MAHATVA.ID - Proses Pemilihan Wali Kota Bogor 2024 kembali menjadi sorotan. Kantor Hukum Sembilan Bintang merilis pernyataan resmi terkait dugaan praktik suap dan gratifikasi yang menyeret salah satu pasangan calon (paslon) dan Komisioner KPUD Kota Bogor.

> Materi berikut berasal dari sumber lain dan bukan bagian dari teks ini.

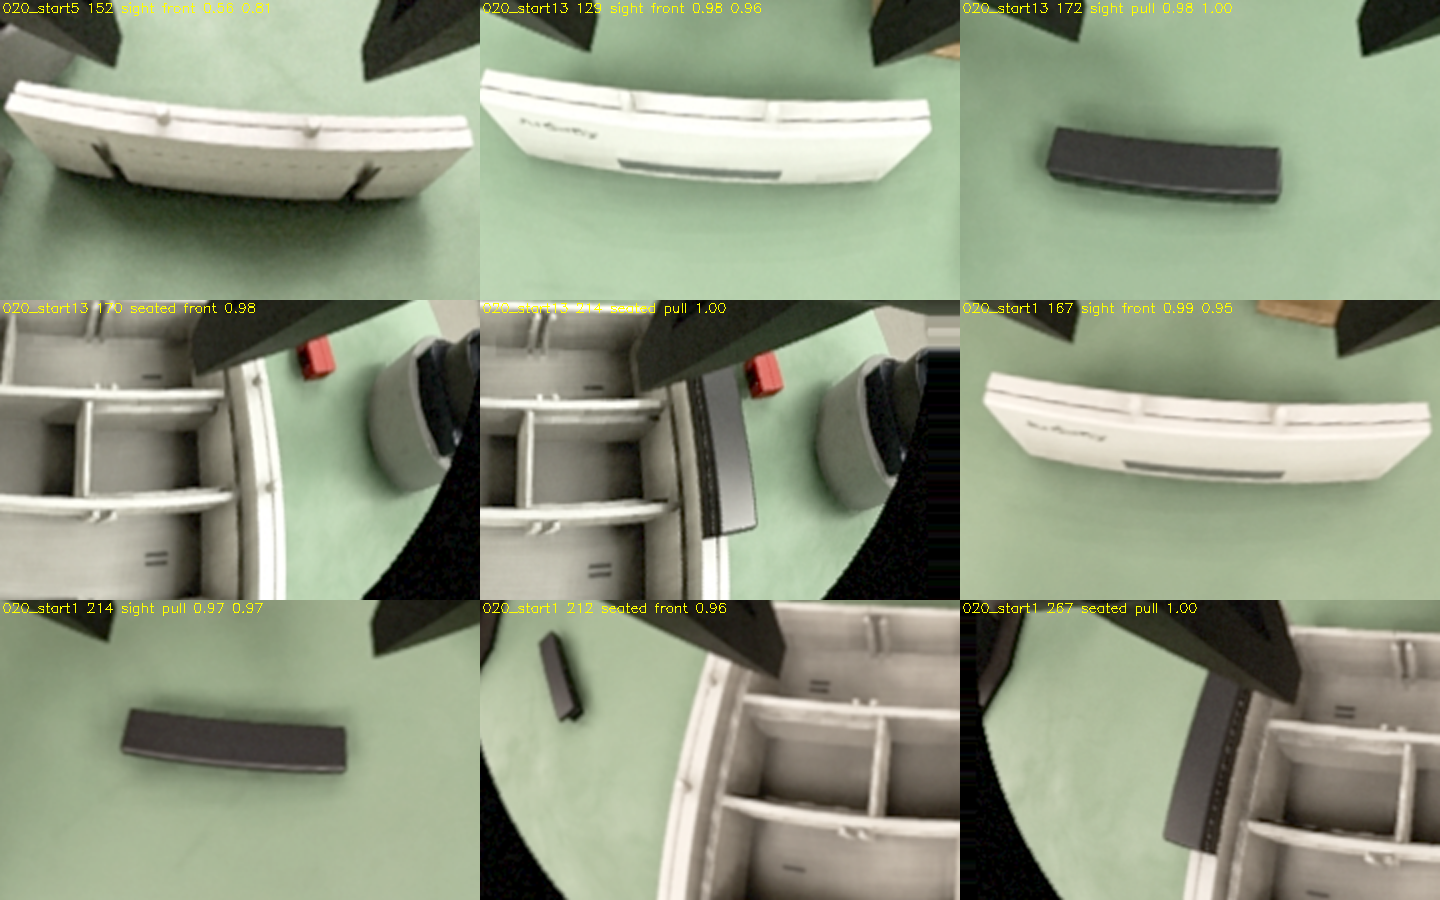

“Dalam rangka penyelenggaraan Pemilihan Kepala Daerah Serentak Tahun 2024 sebagaimana diamanatkan oleh Undang-Undang Nomor 10 Tahun 2016 tentang Pemilihan Gubernur, Bupati, dan Wali Kota, serta berdasarkan Peraturan Komisi Pemilihan Umum (PKPU) yang berlaku, serta guna memastikan terselenggaranya proses demokrasi yang jujur, adil, dan transparan,” ujar Kantor Hukum Sembilan Bintang dalam siaran pers yang diterima redaksi.
Muhamad Solihin, mewakili kantor hukum tersebut, mengungkapkan secara tegas adanya dugaan suap dan gratifikasi yang dilakukan oleh salah satu paslon kepada penyelenggara negara, dalam hal ini Komisioner KPUD Kota Bogor, demi memenangkan kontestasi Pilkada Serentak 2024.
“Demokrasi, yang seharusnya menjadi sistem unggulan di negara Indonesia kini menghadapi distorsi makna yang cukup serius. Di balik visi misi serta jargon-jargon surgawi tentang partisipasi, kebebasan, dan keadilan, tersimpan realitas yang begitu memprihatinkan: ada dusta dan khianat yang menghiasi demokrasi di Kota Bogor hari ini,” lanjut pernyataan itu.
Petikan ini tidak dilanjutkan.